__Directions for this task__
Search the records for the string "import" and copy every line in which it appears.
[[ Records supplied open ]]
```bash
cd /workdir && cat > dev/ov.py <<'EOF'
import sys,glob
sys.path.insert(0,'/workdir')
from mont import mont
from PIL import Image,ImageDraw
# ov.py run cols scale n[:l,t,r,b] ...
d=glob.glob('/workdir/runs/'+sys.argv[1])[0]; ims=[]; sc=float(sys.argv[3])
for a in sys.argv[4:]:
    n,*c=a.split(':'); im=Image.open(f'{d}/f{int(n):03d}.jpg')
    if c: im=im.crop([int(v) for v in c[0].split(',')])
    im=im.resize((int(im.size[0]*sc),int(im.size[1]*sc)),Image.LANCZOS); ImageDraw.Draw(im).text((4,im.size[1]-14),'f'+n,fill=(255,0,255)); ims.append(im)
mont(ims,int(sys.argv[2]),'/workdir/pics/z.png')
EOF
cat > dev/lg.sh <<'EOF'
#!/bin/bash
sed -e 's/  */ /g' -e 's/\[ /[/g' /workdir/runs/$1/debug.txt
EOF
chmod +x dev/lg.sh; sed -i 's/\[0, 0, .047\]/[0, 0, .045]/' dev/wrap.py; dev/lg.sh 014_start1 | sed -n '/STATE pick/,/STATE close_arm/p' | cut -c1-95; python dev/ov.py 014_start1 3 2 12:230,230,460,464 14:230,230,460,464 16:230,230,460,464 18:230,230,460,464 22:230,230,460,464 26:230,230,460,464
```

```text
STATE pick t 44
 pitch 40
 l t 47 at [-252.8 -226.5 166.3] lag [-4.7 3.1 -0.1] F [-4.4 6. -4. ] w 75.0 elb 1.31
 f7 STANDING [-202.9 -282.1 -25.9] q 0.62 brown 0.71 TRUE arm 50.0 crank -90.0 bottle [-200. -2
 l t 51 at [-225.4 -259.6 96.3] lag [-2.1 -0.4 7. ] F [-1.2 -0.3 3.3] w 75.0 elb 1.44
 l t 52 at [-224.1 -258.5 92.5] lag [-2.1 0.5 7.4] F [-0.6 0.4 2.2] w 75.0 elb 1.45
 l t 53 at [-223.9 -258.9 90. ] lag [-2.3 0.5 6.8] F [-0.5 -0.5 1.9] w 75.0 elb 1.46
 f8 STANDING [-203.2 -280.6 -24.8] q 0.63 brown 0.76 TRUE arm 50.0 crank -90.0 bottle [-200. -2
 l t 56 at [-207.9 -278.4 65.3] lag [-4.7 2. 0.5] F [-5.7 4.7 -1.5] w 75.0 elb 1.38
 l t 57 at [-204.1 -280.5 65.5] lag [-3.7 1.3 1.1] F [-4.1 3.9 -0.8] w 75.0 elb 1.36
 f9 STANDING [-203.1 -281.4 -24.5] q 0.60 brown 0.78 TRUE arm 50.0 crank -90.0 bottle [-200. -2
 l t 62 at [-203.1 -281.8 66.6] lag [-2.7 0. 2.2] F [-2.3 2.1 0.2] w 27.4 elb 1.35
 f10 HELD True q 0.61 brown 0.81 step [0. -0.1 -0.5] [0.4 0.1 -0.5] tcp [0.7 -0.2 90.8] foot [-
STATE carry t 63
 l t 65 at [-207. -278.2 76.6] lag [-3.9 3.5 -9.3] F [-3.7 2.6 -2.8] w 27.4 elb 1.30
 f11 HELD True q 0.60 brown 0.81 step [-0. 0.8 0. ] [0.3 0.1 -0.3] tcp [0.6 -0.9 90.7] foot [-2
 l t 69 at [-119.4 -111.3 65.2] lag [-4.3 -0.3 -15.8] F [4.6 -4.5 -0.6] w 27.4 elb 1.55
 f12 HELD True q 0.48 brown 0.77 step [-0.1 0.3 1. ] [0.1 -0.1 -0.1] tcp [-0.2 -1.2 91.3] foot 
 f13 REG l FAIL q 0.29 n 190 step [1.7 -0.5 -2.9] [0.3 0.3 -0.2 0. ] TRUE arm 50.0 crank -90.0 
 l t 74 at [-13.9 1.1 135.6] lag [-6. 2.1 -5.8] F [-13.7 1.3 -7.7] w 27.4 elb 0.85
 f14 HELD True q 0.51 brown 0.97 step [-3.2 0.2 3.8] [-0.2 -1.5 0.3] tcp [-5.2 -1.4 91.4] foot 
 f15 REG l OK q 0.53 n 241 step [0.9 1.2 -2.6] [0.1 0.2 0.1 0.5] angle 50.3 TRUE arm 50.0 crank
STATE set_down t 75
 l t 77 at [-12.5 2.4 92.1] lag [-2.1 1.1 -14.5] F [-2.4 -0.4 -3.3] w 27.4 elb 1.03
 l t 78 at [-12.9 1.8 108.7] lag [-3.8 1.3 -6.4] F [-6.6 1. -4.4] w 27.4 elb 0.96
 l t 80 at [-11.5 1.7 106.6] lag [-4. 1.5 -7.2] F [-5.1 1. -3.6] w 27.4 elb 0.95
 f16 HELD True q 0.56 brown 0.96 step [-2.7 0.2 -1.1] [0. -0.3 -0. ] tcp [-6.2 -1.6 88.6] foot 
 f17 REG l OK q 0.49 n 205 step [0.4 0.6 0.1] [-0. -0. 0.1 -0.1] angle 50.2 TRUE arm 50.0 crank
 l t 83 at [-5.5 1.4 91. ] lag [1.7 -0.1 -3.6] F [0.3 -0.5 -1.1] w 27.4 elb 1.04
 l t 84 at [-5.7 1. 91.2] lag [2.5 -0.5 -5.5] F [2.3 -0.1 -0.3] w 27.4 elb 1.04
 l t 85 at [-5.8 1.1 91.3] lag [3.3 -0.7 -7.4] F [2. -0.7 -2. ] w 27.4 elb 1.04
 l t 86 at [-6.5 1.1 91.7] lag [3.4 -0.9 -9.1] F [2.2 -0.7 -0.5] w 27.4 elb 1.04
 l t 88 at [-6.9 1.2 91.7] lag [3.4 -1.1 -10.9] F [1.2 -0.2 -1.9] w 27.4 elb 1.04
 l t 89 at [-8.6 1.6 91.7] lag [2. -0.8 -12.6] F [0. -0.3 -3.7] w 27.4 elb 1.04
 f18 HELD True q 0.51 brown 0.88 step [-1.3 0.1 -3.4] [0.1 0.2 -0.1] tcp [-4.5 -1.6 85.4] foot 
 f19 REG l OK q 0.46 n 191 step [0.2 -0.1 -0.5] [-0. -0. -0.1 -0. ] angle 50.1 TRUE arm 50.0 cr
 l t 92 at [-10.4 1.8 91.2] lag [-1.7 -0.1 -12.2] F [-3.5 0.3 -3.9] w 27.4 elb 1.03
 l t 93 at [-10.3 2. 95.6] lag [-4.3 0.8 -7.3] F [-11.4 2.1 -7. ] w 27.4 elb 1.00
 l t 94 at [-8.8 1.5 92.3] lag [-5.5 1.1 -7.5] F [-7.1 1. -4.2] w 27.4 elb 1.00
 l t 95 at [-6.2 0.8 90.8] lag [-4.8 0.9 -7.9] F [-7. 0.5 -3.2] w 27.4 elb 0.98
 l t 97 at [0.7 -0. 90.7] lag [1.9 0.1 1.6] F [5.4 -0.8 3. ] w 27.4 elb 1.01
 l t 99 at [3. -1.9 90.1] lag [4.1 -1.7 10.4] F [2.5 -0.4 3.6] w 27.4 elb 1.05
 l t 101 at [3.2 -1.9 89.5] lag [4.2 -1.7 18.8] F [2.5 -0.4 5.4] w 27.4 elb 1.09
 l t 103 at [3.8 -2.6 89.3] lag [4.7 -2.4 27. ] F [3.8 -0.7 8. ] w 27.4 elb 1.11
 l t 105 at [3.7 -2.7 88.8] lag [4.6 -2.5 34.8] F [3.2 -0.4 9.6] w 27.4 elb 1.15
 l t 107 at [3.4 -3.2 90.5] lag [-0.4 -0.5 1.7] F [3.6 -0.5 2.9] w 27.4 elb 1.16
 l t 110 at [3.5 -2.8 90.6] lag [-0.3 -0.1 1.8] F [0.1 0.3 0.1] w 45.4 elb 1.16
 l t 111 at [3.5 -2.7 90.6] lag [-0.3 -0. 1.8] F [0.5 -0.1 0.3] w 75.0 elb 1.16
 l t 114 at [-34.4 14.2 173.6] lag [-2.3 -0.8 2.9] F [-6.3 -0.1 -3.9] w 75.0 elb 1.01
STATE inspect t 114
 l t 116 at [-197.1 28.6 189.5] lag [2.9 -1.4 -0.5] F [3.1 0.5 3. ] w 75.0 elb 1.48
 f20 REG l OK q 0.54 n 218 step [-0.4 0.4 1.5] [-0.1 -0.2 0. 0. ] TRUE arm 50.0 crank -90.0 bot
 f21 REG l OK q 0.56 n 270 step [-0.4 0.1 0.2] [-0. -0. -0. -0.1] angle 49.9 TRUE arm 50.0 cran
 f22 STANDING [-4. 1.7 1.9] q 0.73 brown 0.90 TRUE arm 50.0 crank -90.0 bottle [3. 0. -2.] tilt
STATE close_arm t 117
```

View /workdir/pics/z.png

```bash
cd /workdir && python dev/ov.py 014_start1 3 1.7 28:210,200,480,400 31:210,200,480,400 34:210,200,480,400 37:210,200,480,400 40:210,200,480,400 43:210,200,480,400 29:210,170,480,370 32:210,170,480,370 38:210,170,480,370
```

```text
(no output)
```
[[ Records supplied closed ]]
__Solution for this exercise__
import sys,glob
from mont import mont
from PIL import Image,ImageDraw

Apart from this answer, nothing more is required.